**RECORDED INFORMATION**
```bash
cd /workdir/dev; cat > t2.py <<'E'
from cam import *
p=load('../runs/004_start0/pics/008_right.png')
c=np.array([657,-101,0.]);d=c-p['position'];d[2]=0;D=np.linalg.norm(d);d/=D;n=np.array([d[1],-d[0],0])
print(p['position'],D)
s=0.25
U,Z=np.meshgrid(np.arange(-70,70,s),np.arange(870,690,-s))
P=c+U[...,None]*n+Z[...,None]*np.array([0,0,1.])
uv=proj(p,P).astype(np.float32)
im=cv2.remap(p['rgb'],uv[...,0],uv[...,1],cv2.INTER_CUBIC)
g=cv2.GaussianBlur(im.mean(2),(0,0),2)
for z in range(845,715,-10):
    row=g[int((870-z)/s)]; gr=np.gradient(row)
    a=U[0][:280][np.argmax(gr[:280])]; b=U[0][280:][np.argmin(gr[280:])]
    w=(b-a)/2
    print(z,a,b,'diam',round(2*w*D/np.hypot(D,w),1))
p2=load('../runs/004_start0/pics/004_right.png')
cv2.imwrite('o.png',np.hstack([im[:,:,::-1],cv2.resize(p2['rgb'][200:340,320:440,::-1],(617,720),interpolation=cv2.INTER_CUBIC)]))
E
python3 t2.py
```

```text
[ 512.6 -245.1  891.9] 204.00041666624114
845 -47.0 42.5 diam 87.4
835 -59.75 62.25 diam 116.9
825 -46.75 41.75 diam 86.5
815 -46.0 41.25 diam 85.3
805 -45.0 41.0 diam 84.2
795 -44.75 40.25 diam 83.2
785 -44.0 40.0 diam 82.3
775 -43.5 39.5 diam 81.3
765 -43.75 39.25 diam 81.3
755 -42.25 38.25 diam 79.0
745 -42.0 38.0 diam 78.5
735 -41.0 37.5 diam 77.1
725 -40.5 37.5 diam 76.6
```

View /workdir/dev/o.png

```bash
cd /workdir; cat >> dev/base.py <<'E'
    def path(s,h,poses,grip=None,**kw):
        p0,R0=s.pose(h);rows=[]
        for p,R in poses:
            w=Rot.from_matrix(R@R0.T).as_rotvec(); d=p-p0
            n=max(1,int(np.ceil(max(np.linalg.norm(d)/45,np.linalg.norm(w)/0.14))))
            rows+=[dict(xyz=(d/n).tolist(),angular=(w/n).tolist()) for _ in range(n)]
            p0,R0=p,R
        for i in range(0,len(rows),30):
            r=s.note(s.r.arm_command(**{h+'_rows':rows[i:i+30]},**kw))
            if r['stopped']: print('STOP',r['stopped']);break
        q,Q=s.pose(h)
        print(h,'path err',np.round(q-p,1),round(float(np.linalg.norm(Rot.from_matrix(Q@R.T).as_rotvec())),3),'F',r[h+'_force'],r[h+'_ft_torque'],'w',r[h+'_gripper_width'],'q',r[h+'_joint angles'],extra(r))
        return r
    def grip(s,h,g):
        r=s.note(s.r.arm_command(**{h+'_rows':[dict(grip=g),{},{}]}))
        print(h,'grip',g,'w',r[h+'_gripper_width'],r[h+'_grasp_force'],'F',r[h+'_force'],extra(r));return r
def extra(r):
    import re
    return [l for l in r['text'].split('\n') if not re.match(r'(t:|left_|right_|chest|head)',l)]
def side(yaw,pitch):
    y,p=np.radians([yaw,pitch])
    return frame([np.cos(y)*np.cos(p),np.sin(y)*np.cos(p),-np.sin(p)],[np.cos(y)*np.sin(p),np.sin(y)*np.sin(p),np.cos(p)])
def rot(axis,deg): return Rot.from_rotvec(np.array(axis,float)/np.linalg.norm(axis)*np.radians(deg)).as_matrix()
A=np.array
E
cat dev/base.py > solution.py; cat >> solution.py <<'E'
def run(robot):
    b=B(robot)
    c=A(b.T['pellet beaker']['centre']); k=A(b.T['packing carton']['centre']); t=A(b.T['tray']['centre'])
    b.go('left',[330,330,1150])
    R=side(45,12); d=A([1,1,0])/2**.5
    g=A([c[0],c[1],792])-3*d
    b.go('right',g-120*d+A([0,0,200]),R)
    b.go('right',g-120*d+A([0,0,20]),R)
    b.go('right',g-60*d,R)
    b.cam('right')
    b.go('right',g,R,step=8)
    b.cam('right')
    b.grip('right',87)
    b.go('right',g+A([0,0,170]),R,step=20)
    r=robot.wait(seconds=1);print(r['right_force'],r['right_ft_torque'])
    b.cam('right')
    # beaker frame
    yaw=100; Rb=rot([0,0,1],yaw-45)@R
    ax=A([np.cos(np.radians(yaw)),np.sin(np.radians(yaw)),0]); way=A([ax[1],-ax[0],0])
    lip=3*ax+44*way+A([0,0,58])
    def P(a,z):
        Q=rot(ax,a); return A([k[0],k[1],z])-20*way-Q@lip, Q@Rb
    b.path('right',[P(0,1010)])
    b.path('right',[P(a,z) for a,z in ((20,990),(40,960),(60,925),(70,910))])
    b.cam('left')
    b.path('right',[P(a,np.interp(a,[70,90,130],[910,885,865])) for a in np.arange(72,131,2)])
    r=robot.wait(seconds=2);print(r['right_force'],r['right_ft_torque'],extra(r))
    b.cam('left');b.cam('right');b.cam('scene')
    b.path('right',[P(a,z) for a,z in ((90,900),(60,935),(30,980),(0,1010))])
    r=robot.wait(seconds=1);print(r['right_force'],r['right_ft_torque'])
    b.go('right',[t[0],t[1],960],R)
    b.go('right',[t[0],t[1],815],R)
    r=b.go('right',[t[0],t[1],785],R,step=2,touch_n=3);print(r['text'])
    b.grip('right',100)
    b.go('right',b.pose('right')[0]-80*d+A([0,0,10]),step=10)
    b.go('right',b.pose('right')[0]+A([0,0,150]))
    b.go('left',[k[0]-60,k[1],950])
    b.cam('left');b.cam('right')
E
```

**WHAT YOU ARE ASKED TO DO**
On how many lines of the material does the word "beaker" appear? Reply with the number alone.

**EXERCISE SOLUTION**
2